KogoLab Research & Review

遊ぶように生きる。Vivi kiel Ludi.

内田樹『寝ながら学べる構造主義』

寝ながら学べる構造主義 (文春新書)

寝ながら学べる構造主義 (文春新書)

自己同一性を確定した主体がまずあって、それが次々と他の人々と関係しつつ「自己実現する」のではありません。ネットワークの中に投げ込まれたものが、そこで「作り出した」意味や価値によって、おのれが誰であるかを回顧的に知る。主体性の起源は、主体の「存在」にではなく、主体の「行動」のうちにある。これが構造主義のいちばん根本にあり、すべての構造主義者に共有されている考え方です。

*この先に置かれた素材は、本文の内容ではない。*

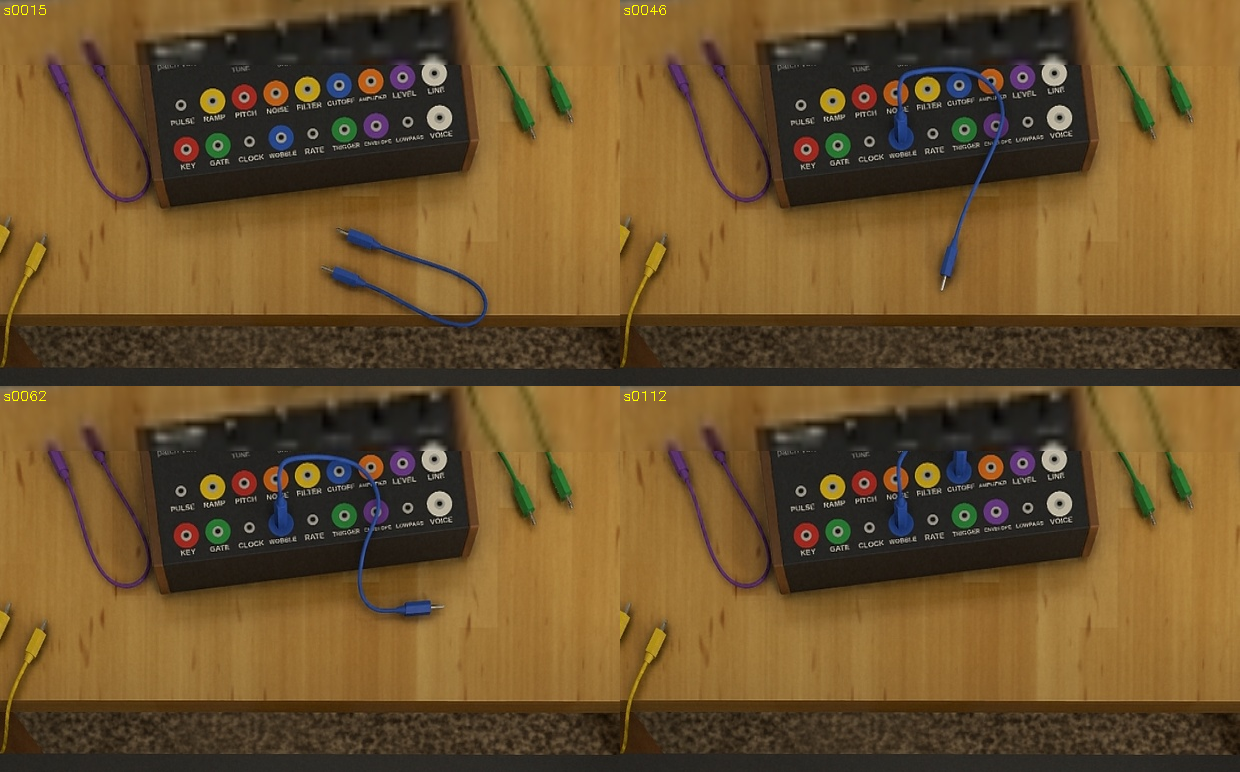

技芸の伝承に際しては、「師を見るな、師が見ているものを見よ」ということが言われます。弟子が「師を見ている」限り、弟子の視座は「いまの自分」の位置を動きません。「いまの自分」を基準点して、師の技芸を解釈し、模倣することに甘んじるならば、技芸は代が下がるにつれて劣化し、変形する他ないでしょう。

フーコーが指摘したのは、あらゆる知の営みは、それが世界の成り立ちや人間のあり方についての情報を取りまとめて「ストック」しようという欲望によって駆動されている限り、必ず「権力」的に機能するということです。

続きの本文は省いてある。